What best practices help enterprises move from pilot to scale?

Successful programs follow a phased architecture that standardizes data ingestion and tagging, establishes a portfolio data layer, and deploys operational digital twins for critical assets. Integrations with IWMS platforms like MRI Software and Yardi align maintenance, space, and asset workflows with real-time telemetry. Cloud identity, logging, and encryption features in Azure, Google Cloud, and AWS support security and compliance. Organizations also invest in change management, role-based training, and governance to embed new workflows into day-to-day operations.

Where do IWMS and construction tools fit in the PropTech ecosystem?

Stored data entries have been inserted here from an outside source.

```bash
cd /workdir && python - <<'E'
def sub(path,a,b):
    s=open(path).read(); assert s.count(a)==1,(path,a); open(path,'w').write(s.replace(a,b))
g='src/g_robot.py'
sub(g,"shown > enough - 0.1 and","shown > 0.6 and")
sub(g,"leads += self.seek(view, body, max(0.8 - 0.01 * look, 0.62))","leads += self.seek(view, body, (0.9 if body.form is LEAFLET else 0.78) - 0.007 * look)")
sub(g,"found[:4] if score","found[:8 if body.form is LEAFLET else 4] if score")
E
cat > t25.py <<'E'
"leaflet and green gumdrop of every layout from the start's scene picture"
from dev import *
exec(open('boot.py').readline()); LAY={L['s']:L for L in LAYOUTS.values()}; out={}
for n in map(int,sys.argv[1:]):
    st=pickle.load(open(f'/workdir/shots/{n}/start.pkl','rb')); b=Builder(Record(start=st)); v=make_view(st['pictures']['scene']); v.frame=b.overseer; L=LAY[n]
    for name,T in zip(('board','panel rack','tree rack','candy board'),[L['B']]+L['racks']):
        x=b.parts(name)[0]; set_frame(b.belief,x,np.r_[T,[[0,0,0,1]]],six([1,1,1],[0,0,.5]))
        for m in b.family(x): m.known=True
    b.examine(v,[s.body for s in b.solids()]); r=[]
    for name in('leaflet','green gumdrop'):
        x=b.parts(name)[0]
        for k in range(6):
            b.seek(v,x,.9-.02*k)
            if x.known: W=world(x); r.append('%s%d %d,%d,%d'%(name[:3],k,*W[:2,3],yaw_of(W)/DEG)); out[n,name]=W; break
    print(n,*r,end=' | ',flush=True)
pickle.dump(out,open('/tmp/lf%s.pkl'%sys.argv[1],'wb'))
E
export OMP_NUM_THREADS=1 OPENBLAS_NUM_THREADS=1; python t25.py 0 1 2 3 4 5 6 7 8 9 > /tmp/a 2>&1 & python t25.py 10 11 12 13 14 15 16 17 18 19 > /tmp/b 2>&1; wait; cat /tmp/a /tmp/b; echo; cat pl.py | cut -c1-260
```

IWMS platforms from MRI Software and Yardi provide the system of record for leases, spaces, and maintenance, and increasingly integrate with building data layers to inform operational decisions. Construction platforms like Autodesk and Procore facilitate BIM-to-operations handover, ensuring asset metadata and documentation flow into CMMS and digital twin environments. This interoperability helps owners and occupiers align capital planning with operational performance, reducing lifecycle costs and improving regulatory reporting quality across portfolios.

What risks and governance requirements should PropTech teams address?

Security and compliance are front and center. Teams should implement zero-trust principles, align with SOC 2 and ISO 27001, and ensure data lineage and access controls for ESG reporting. Open APIs and standardized schemas reduce integration risk and vendor lock-in. According to Gartner and JLL, enterprises that treat governance as a foundational design principle achieve faster scale and better outcomes. Cloud-native controls in Azure, Google Cloud, and AWS simplify audit readiness while supporting regional regulatory requirements.